Acknowledgment is a practice in honesty. Apologizing is a practice in forgiveness. Acting is practice in agape or Godly love.

Over the weeks leading up to Easter, I encourage you to join me in practicing what I call The Three As of Lent. I’ll get us started by sharing one of the faults I acknowledge that I am often guilty of. Like many people, it’s easy for me to find myself spending too much time on my computer or my smart phone. When I give too much of my attention over to technology I find I don’t dedicate enough attention to the presence of the Spirit of God, I don’t pause long enough to listen to the quiet voice of my own soul, and I don’t devote enough attention to the lives and needs of the living, breathing people and world surrounding me. I am sorry and I apologize to God and to all who have been negatively affected by my lack of attentiveness, and, to show that I’m willing to act differently, I’m giving up the personal time I spend on social media for Lent and spending ten prayerful, tech-free minutes a day silently listening with my heart. 

I hope you join me on this Lenten journey. If you feel inclined, I also hope you’ll share with me how you’re renewing your relationship with God.

With Love and Prayers,

Chaplain Timothy

Friday, January 16, 2015

MLK Table Talk - Prophets and Partners with God



Below is the weekly chaplain's newsletter called 'Table Talk' that I write for the Lower School division of Holy Innocents' Episcopal School.


(Portrait of MLK by 1st Grader)

Dear Golden Bears and Parents,

Contrary to popular belief, prophets in the Jewish and Christian traditions aren’t fortune-tellers who predict the future. Instead, a prophet is a spokesperson for God who addresses people when they forget how to listen to God and fail lead holy lives of justice and peace.

Prophets often express God’s dismay over broken relationships between humans and they point humanity on the path towards healing.
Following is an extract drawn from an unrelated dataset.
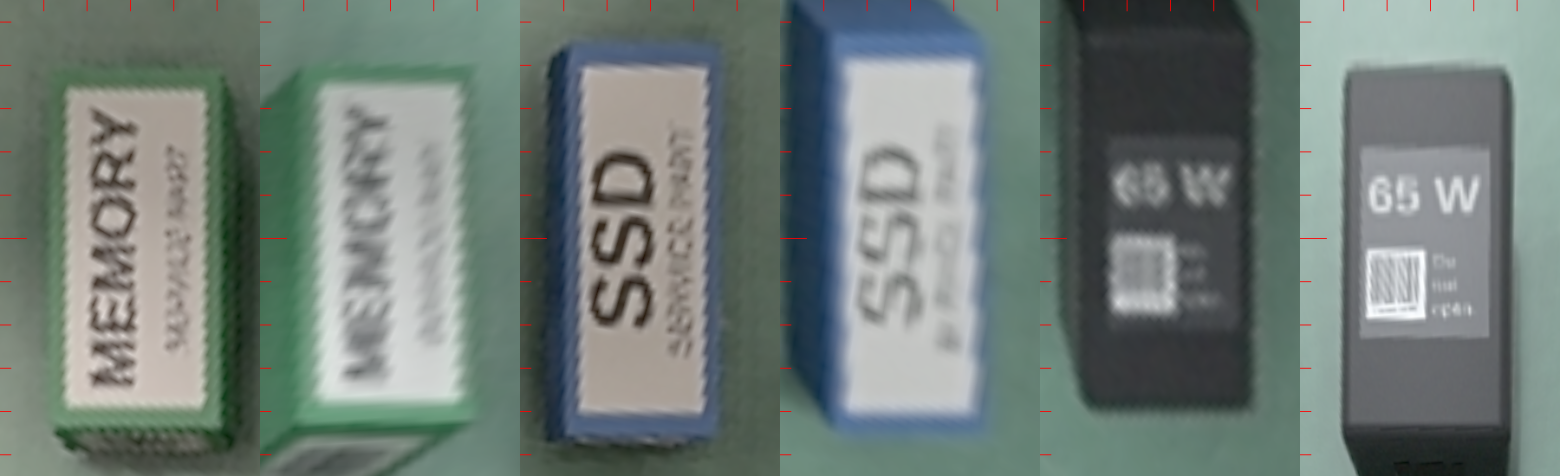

This week in chapel we remembered how one prophet named John prepared the way for the healing work of Jesus. Before Jesus began his ministry he insisted that John baptize him. As soon as this took place, the Holy Spirit came down upon Jesus like a dove. A key point in the story is that the arrival of God’s peace in the world first demands active participation on our behalf.

God partners with humanity to fulfill the kingdom of God, and the story of Jesus and John the Baptist asks us: What are you doing to partner with God and help bring peace into the world?

Martin Luther King, Jr. was a prophet of peace who helped teach the world that if we’re to be partners with God we must actively work to mend the relationships that have been broken by slavery, segregation, and racism. Much healing has taken place since the Civil Right Movement—much still needs to be done.

This weekend I encourage you make the time to reflect and talk with your family about two things:

1.    How have the actions of Martin Luther King and the Civil Rights Movement affected your life and your relationships?

2.    How can your family become better partners with God and help continue the healing work that Martin Luther King did so well.